As I said, Economic Romanticism.
Unreasonable Expectations
Our expectations of others may be more universal than we admit, and our core expectation is that we will be served rather than just sold to. Here are some universal hopes that any of us has when engaging another for anything more than a commodity, but are rarely spelled out. Naturally, they’re unreasonable:
- Understand my purposes and serve them. When you know what I’m trying to achieve, you’re more likely to help me get what I want, even if I express my needs unskillfully. Listen past my words.
- Leave your business plan at the door. I know you need to make a profit, but not on every interaction. When you say you will do something, finish it well, even if it takes more than you thought. Next time you’ll know better what your client needs and you’ll charge accordingly. Your extra cost in serving me this time is an unexpected investment in your knowledge, not an operating loss.
- Take the time to educate me. I’m interested in this purchase or I wouldn’t make it—if I understand the technical parameters of our undertaking, the project will benefit.
- Details matter.

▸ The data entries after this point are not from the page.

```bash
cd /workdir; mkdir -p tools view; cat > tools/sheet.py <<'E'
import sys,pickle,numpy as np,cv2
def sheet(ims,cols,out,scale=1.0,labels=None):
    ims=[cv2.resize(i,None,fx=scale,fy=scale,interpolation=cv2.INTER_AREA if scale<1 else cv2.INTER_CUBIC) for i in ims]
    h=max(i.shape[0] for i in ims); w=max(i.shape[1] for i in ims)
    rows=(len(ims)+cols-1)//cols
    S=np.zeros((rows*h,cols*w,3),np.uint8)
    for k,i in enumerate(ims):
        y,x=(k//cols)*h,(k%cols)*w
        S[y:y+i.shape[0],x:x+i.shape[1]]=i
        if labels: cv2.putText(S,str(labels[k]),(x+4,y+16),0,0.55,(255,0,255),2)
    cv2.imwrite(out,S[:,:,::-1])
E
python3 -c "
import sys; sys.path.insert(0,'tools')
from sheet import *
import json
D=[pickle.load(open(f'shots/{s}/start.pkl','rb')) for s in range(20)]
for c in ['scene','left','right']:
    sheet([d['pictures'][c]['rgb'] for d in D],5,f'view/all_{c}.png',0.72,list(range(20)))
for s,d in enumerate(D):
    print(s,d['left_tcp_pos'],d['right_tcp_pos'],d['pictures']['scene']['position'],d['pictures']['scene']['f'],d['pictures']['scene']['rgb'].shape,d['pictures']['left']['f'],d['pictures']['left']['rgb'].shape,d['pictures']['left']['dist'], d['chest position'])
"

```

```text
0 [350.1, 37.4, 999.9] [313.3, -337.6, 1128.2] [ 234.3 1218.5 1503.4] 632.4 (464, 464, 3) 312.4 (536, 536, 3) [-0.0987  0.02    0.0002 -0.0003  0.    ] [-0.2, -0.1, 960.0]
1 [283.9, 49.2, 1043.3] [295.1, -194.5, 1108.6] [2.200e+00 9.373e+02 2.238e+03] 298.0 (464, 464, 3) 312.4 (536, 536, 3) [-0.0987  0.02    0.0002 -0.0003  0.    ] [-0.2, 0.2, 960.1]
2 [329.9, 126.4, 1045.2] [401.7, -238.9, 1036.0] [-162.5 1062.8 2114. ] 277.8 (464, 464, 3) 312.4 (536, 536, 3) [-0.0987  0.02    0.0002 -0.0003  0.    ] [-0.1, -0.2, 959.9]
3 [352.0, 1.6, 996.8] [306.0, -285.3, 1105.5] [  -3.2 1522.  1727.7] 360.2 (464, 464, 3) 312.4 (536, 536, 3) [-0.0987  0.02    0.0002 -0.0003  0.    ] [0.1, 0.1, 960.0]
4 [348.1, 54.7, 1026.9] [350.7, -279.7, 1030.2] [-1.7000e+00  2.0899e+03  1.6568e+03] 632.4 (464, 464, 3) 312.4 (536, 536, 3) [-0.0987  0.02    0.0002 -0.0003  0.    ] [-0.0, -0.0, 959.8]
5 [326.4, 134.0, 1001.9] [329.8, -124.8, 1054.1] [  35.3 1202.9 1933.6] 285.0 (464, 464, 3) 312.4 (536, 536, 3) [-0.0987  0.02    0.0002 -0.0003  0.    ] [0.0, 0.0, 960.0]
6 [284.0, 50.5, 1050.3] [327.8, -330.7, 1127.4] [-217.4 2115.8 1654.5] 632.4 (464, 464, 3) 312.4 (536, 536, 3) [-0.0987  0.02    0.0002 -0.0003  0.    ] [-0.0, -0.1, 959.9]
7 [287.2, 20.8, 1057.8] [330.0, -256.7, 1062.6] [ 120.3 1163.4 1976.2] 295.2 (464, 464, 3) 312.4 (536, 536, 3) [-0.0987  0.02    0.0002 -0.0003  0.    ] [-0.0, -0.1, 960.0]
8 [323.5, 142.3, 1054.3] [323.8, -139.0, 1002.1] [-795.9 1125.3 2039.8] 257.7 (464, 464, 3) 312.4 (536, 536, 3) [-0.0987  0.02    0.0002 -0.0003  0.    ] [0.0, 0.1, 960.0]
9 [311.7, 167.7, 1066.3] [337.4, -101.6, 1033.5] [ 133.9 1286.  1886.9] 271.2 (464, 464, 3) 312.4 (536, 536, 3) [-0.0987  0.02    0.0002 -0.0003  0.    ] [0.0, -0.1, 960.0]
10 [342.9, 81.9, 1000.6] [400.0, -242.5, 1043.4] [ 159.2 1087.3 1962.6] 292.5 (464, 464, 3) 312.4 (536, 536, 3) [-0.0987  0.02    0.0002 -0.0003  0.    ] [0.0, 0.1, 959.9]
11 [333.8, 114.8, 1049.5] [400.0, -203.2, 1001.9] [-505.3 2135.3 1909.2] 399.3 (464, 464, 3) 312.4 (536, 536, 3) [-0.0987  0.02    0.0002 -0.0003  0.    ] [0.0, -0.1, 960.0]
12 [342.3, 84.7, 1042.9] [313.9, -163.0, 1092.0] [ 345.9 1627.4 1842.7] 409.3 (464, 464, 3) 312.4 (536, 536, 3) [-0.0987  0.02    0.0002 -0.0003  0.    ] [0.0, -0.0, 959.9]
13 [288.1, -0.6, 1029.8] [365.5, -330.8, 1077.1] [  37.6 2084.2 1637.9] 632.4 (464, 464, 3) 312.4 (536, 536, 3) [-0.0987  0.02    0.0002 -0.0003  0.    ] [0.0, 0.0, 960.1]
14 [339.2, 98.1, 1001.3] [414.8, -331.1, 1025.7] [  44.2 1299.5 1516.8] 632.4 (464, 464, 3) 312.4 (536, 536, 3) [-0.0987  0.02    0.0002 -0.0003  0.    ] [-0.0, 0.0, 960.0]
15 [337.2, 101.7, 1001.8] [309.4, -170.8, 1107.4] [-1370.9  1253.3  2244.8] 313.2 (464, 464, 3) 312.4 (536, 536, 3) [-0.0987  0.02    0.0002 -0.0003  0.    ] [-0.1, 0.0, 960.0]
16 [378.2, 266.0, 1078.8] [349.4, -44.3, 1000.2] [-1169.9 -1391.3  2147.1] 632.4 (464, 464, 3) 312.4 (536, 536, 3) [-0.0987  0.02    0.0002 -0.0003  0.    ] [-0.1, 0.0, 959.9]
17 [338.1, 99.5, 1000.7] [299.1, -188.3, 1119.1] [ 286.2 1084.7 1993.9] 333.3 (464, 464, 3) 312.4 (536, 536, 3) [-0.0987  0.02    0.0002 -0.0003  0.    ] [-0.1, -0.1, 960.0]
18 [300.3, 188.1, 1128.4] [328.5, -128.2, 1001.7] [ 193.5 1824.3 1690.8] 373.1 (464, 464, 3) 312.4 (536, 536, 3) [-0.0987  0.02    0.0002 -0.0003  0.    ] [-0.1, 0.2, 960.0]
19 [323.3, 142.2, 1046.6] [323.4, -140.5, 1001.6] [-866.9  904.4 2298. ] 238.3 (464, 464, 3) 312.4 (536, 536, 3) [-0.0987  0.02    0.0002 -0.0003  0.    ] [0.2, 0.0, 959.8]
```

Many projects and products fail because the salient details were omitted or glossed over. Many basic decisions seem too minor to discuss thoroughly before it’s too late.
- But don’t drown me in the details I don’t need to know about. If I had bandwidth for all the details, would I hire you? Remember that a good waiter never asks if you want cream or sugar with your coffee. She brings both, quietly, and lets the customer decide.
- Bring your expertise but leave your biases behind. If I have a well-considered reason for something that seems contrary to your industry’s “standards” don’t push those standards, which are often fads in disguise. War is too important to be left to the Generals; architecture must not be dictated by architects and web designers don’t get to re-do the company logo.
- Respond to the rhythm of my participation. No matter how important this project is, I have a real life to live – children to nurture, loved ones to laugh with, old friends to catch up with. But when I come back in the loop, respond to my need to be in the loop.
- Give the project credit for its passion, significance and potential. If this project excites you and arms you better for your future, whether by skill or résumé, put more into it than your fee suggests. Everyone slacks on dull, stupid work, so we need to dig deeper for the opposite.
- Keep the loop alive because communication is your real product. Even if not requested, and even while not directly working on the project, I assume that the project owns a part of your heart and brain. Drop me a note, more often than you like, describing what aspect is currently important; what you’ll work on when you get back to the project, something you’re researching to make sure the project responds to its technical environment.
- Respect the goddam deadline. I hate it as much as you do, but I’ve got my own promises to keep. Every milestone is sacred—until revised. Revise it only when you have an improvement to offer or a shared obstacle to overcome.
- Despite the task pressures, remind me, gently, that you can get my job done three ways:
Those points assume that the project is of deep importance to the customer, like a new home, dream vacation, etc. The project, task or purchase lies on a scale between the customer’s life purpose and a nuisance to be disposed of. If it’s on the light end of the spectrum, use your expertise to dispense with the deep involvement and just get it done.
Economic Realism
Few projects have the luxury of a budget for all of those considerations. The point is to understand your client’s expectations, not to serve every whim. Even if you can do no more than your competitor, you’ll have an advantage knowing the extent of your client’s unreasonableness. You can build a good business on that insight.
One More Expectation
Expect a mature, reasonable client to be pleased to work with a keen young mind. Mentoring is the second most enjoyable thing two consenting adults can do.